La Constitution de 2001 a essayé de ne pas reproduire ce schéma et cela s’est concrétisé par l’État fédéral, l’autonomie des îles et la présidence tournante. Les outils sont sans doute perfectibles voire pour certains carrément à bannir. Mais l’ambition est présente d’en finir avec la centralisation institutionnelle. Mais qu’apprend-on ? La fin annoncée de la fédération. Il serait désormais temps de rappeler l’autruche, car nos experts recommandent l’État unitaire décentralisé. Eurêka !
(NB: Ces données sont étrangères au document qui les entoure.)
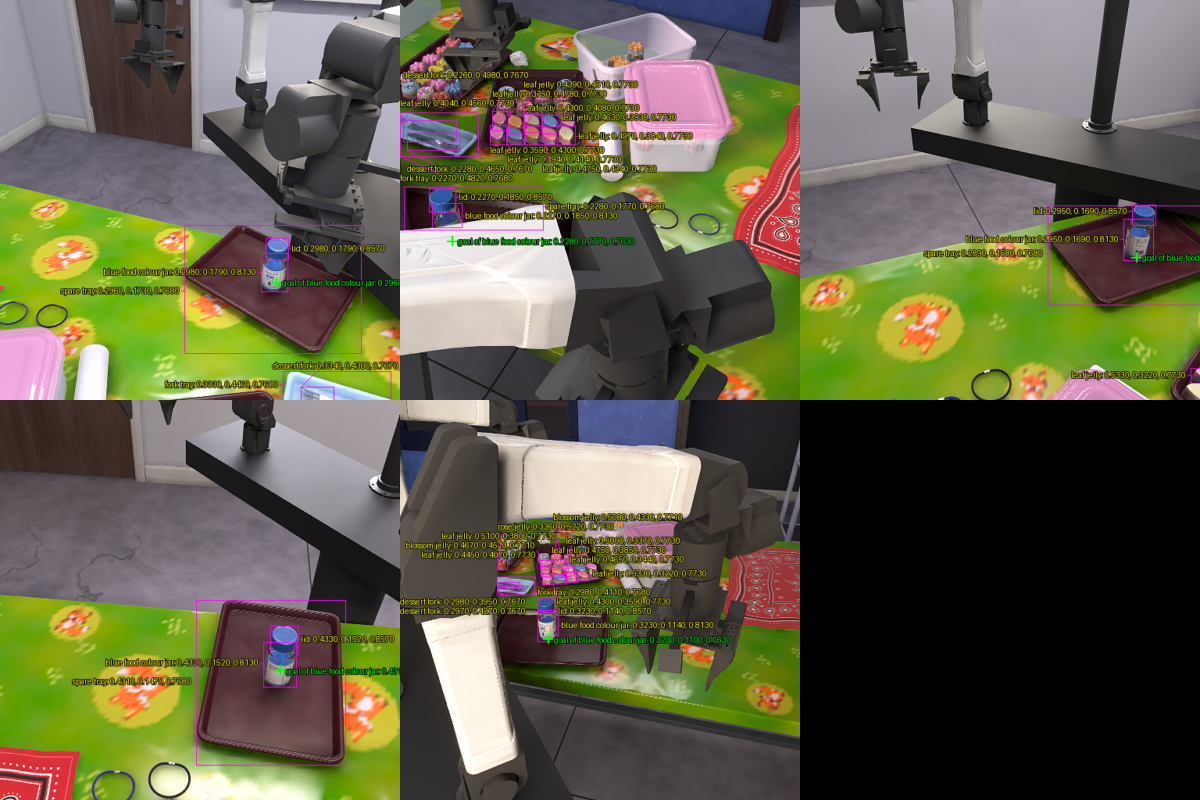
À ce sujet, il convient de rappeler deux évidences. Premièrement, la République fédérale islamique des Comores n’a toujours eu de “fédéral” que le nom. Si bien, qu’en réalité, nous avons vécu 26 ans sur 42 dans un État unitaire. Il n’aura échappé à personne que l’on n’y vivait pas mieux, que l’État de droit n’était pas la règle et que le séparatisme en a découlé.
En un quart de siècle, durant trois Républiques (1978, 1992 et 1996) nous n’avons assisté qu’une seule fois à une alternance entre deux pouvoirs civils à la suite d’une élection. D’aucuns diront, sans doute que l’on ferait mieux et autrement aujourd’hui.
Il est permis d’en douter, les mêmes causes produisant les mêmes effets, les frustrations et les abus suscités par un pouvoir central reclus conduiront à la discorde. Les mêmes qui alors se sont retirés, parce que pas assez inclus le referont. Faut-il toujours que l’on soit tenté dans ce pays de reproduire l’histoire ?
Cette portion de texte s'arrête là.